Project Summary A hallmark of the hematopoietic system is the ability to respond to inflammatory challenges. Central to this response are hematopoietic stem and progenitor cells (HSPCs), which balance self-renewal and differentiation programs to maintain stable blood cell output. In response to acute inflammation, such as infection, pro- inflammatory cytokines activate HSPCs to rapidly augment innate immune cell production.
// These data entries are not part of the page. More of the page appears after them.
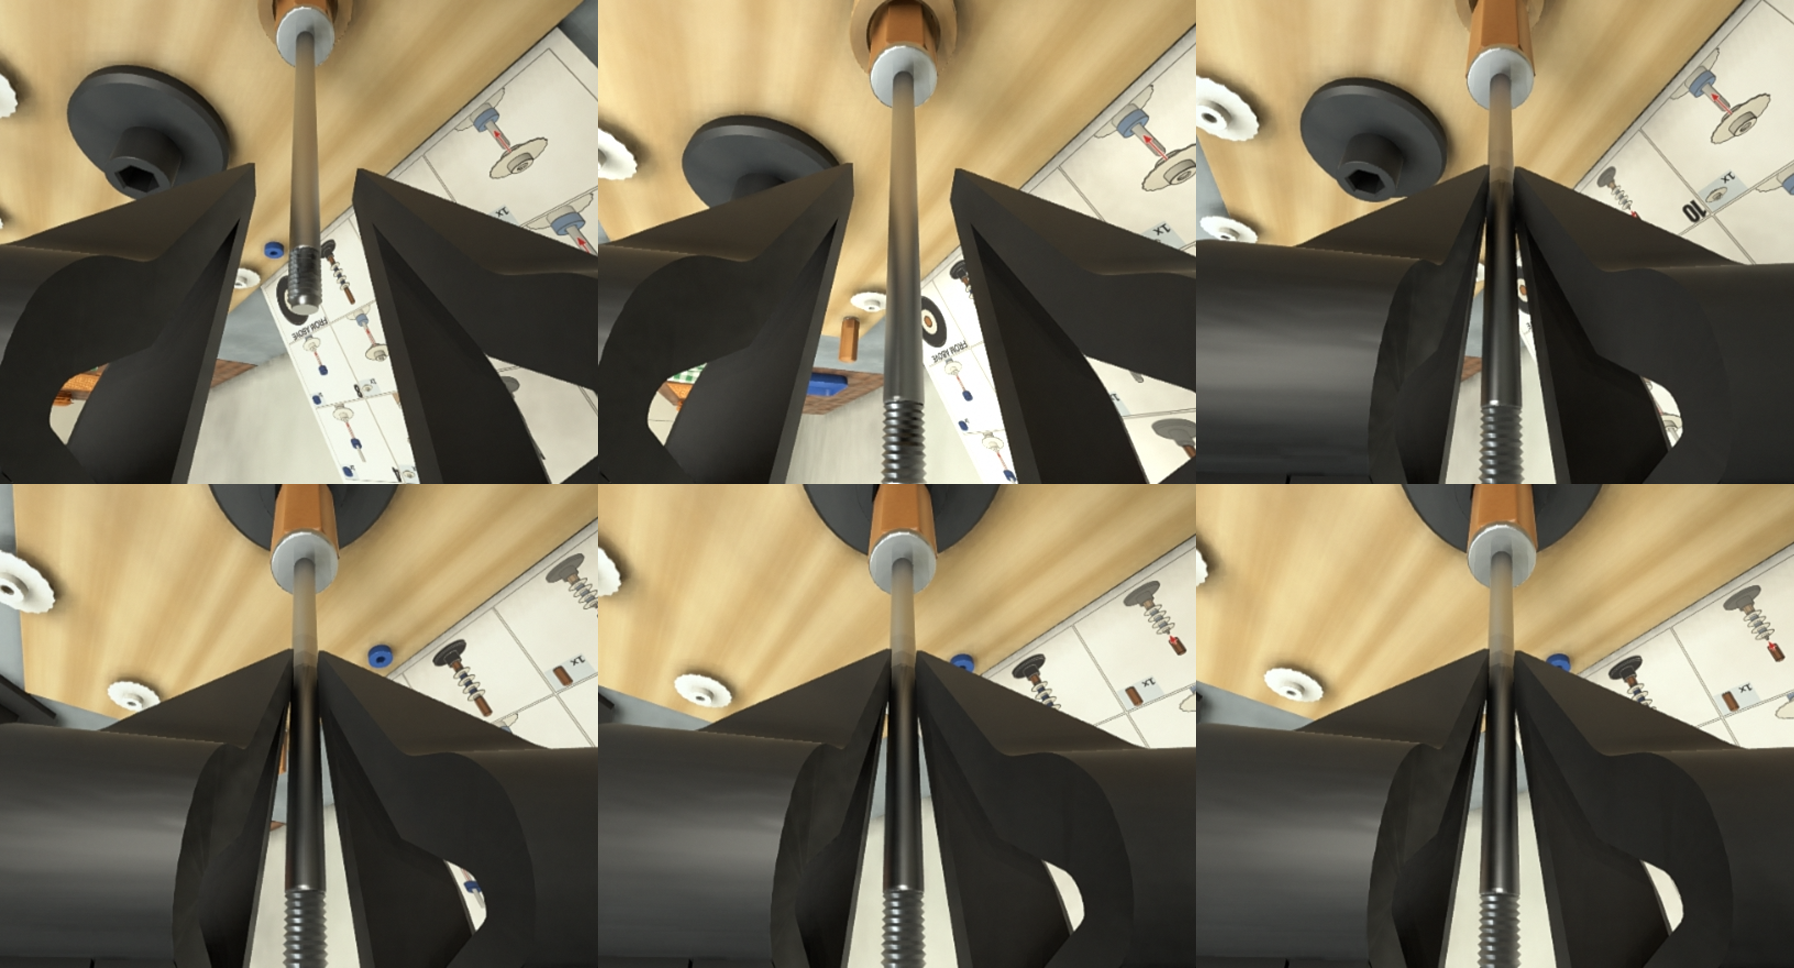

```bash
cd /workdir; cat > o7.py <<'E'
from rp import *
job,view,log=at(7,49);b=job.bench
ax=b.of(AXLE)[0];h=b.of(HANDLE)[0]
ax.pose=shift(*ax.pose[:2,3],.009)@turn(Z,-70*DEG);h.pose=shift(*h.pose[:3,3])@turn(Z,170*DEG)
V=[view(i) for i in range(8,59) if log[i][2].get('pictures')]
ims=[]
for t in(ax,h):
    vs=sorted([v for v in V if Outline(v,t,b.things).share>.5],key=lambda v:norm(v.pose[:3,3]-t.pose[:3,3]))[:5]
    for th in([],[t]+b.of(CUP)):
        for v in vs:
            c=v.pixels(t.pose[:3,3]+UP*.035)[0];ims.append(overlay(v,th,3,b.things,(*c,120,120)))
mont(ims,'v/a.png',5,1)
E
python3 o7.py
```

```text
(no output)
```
Although initially critical for pathogen control, persistent and non-productive inflammation can drive HSPC dysregulation and stem cell loss, a key contributor to bone marrow failure syndromes, acquired neutropenia, and hematologic malignancies. Certain inflammatory stimuli, including the mycobacterium BCG, induce durable epigenetic and transcriptional reprogramming in HSPCs which is transmitted across differentiation to mature innate immune cells with enhanced effector function upon restimulation. These findings suggest HSPCs can act as a reservoir of inflammatory memory with functional consequences in differentiated immune cells, yet the cytokine signals and molecular programs that establish HSPC memory are poorly understood. This proposal aims to dissect the mechanisms through which Type II Interferon (IFNG) signaling in response to BCG establishes durable memory programs in HSPCs and their innate immune progeny cells. In Specific Aim 1, we will characterize the cellular targets of IFNG signaling within the bone marrow (BM) niche required for HSPC reprogramming, then define the contribution CD4 T lymphocytes to this response. In Specific Aim 2, we will apply single cell multi-omics and epigenomics approaches to identify the epigenetic mechanism by which IFNG signaling establishes durable memory programs in HSPCs, then trace the inheritance of these programs across differentiation to innate immune cells. This project is ideal for a physician-scientist in training, given its blend of cellular immunology and high-throughput sequencing approaches to dissect the durable impact of inflammation on the hematopoietic system, along with the potential to uncover novel therapeutic targets to address stem cell dysfunction in hematologic disease and augment innate immunity. With the mentorship of my sponsor, co-sponsor, collaborators, thesis committee, Tri-I MD-PhD program leadership, and the support of this fellowship, I will be well prepared to pursue and achieve my goal of being a physician-scientist and independent investigator.